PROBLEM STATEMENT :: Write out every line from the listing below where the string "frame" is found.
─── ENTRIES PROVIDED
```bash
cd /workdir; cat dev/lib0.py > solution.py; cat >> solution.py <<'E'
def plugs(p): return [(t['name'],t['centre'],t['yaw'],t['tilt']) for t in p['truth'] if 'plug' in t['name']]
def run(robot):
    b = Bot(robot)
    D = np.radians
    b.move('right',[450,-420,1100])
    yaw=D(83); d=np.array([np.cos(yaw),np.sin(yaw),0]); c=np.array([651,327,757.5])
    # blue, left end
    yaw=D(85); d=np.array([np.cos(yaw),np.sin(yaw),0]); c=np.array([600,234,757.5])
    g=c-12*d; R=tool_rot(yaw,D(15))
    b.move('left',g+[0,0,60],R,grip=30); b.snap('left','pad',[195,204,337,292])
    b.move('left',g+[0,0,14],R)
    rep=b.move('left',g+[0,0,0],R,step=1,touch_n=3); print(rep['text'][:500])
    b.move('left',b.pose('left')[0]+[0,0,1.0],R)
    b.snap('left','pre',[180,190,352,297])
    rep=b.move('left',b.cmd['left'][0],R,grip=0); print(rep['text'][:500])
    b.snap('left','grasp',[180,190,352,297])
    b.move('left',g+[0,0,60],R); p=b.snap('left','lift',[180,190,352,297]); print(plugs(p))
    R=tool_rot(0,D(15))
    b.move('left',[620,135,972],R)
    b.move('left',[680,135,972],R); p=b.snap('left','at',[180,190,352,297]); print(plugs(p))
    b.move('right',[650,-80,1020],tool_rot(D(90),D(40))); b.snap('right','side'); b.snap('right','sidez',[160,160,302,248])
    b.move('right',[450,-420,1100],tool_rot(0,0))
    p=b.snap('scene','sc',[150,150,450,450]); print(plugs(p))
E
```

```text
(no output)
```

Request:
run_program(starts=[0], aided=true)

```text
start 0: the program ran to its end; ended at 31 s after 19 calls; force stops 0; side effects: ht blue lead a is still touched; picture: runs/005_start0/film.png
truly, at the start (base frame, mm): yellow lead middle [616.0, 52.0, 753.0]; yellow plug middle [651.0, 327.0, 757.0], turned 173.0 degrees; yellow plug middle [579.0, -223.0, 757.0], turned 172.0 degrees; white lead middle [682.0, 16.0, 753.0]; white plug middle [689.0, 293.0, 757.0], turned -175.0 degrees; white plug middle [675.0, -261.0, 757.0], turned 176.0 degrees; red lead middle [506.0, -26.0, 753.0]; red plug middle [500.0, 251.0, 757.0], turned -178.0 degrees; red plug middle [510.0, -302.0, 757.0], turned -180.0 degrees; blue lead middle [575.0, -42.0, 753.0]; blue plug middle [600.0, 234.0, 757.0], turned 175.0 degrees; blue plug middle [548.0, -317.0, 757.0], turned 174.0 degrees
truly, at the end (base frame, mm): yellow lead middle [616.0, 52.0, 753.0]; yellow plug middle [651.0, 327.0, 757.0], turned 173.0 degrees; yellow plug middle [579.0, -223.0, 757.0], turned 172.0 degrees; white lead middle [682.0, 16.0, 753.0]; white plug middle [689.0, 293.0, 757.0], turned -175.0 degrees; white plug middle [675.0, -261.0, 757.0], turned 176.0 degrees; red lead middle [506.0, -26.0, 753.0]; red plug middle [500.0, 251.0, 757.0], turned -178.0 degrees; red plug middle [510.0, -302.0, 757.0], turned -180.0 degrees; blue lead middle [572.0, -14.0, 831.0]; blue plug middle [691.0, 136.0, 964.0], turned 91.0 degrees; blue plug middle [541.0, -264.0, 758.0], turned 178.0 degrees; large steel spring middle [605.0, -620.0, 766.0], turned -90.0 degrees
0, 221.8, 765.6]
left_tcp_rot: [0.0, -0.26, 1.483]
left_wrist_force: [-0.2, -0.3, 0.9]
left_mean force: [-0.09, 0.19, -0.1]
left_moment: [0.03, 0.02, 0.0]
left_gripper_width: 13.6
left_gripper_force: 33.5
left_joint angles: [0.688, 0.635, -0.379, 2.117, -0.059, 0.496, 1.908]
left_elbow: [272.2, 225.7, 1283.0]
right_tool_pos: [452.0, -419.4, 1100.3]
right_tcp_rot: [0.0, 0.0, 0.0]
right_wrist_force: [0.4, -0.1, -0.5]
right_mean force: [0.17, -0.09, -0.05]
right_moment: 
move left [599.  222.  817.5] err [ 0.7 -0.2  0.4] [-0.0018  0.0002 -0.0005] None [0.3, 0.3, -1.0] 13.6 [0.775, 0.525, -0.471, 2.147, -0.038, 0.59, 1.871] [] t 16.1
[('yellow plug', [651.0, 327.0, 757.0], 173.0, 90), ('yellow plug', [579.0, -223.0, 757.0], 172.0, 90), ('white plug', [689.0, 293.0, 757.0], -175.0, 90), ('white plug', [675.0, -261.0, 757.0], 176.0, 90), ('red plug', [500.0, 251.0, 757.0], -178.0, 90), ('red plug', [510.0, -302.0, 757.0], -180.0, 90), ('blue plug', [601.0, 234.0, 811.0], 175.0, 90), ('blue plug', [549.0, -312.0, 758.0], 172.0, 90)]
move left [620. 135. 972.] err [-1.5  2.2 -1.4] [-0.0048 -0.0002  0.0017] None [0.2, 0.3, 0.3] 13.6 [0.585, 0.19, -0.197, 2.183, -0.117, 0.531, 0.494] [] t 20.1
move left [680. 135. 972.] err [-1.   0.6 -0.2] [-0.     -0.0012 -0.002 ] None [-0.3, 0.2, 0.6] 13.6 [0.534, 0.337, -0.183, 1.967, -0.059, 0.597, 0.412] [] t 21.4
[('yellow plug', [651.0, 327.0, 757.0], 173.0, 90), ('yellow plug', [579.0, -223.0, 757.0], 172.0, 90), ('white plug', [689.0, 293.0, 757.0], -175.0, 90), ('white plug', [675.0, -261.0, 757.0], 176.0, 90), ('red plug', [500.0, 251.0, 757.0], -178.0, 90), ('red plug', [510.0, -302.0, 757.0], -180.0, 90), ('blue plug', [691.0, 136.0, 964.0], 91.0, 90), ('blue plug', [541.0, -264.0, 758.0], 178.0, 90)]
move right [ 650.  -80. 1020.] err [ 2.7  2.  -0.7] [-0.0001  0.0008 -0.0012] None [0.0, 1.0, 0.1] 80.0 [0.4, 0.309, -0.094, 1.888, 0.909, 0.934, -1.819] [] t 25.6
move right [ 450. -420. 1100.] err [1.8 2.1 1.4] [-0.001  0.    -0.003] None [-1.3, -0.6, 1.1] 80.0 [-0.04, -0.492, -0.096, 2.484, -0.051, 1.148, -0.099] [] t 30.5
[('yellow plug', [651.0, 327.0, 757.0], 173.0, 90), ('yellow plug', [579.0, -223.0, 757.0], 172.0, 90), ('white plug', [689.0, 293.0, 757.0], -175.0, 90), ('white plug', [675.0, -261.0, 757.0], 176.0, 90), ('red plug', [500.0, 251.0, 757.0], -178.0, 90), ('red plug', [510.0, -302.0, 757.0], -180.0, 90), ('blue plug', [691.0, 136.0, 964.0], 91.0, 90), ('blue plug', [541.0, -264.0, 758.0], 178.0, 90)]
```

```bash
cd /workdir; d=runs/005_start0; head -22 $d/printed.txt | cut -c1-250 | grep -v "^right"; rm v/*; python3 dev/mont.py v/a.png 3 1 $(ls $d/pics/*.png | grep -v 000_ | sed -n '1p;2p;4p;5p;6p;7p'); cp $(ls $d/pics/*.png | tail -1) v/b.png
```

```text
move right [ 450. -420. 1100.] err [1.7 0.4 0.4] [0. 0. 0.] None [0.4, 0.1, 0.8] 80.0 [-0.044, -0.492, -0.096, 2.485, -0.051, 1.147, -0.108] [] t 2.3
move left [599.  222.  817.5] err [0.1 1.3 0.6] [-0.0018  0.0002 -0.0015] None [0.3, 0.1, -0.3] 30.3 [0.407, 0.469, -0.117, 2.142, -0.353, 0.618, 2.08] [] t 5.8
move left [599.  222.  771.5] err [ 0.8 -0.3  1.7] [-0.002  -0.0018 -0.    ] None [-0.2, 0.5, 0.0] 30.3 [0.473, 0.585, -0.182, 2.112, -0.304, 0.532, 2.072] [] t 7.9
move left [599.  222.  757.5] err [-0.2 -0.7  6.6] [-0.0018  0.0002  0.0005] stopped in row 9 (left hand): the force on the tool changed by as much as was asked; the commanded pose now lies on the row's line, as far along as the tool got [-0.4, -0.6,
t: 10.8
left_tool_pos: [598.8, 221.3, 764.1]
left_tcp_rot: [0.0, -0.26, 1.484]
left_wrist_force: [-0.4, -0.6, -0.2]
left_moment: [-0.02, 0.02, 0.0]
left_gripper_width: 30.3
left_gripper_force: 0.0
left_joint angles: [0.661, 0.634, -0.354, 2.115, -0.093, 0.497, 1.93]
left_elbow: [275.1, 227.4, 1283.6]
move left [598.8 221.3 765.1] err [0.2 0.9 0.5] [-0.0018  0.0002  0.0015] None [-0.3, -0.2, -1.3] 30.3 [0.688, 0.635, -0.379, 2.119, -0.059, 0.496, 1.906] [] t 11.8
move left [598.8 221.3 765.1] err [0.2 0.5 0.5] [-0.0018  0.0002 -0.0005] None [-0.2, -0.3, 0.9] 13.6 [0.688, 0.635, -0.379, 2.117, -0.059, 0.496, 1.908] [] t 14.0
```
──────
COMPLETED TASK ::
truly, at the start (base frame, mm): yellow lead middle [616.0, 52.0, 753.0]; yellow plug middle [651.0, 327.0, 757.0], turned 173.0 degrees; yellow plug middle [579.0, -223.0, 757.0], turned 172.0 degrees; white lead middle [682.0, 16.0, 753.0]; white plug middle [689.0, 293.0, 757.0], turned -175.0 degrees; white plug middle [675.0, -261.0, 757.0], turned 176.0 degrees; red lead middle [506.0, -26.0, 753.0]; red plug middle [500.0, 251.0, 757.0], turned -178.0 degrees; red plug middle [510.0, -302.0, 757.0], turned -180.0 degrees; blue lead middle [575.0, -42.0, 753.0]; blue plug middle [600.0, 234.0, 757.0], turned 175.0 degrees; blue plug middle [548.0, -317.0, 757.0], turned 174.0 degrees
truly, at the end (base frame, mm): yellow lead middle [616.0, 52.0, 753.0]; yellow plug middle [651.0, 327.0, 757.0], turned 173.0 degrees; yellow plug middle [579.0, -223.0, 757.0], turned 172.0 degrees; white lead middle [682.0, 16.0, 753.0]; white plug middle [689.0, 293.0, 757.0], turned -175.0 degrees; white plug middle [675.0, -261.0, 757.0], turned 176.0 degrees; red lead middle [506.0, -26.0, 753.0]; red plug middle [500.0, 251.0, 757.0], turned -178.0 degrees; red plug middle [510.0, -302.0, 757.0], turned -180.0 degrees; blue lead middle [572.0, -14.0, 831.0]; blue plug middle [691.0, 136.0, 964.0], turned 91.0 degrees; blue plug middle [541.0, -264.0, 758.0], turned 178.0 degrees; large steel spring middle [605.0, -620.0, 766.0], turned -90.0 degrees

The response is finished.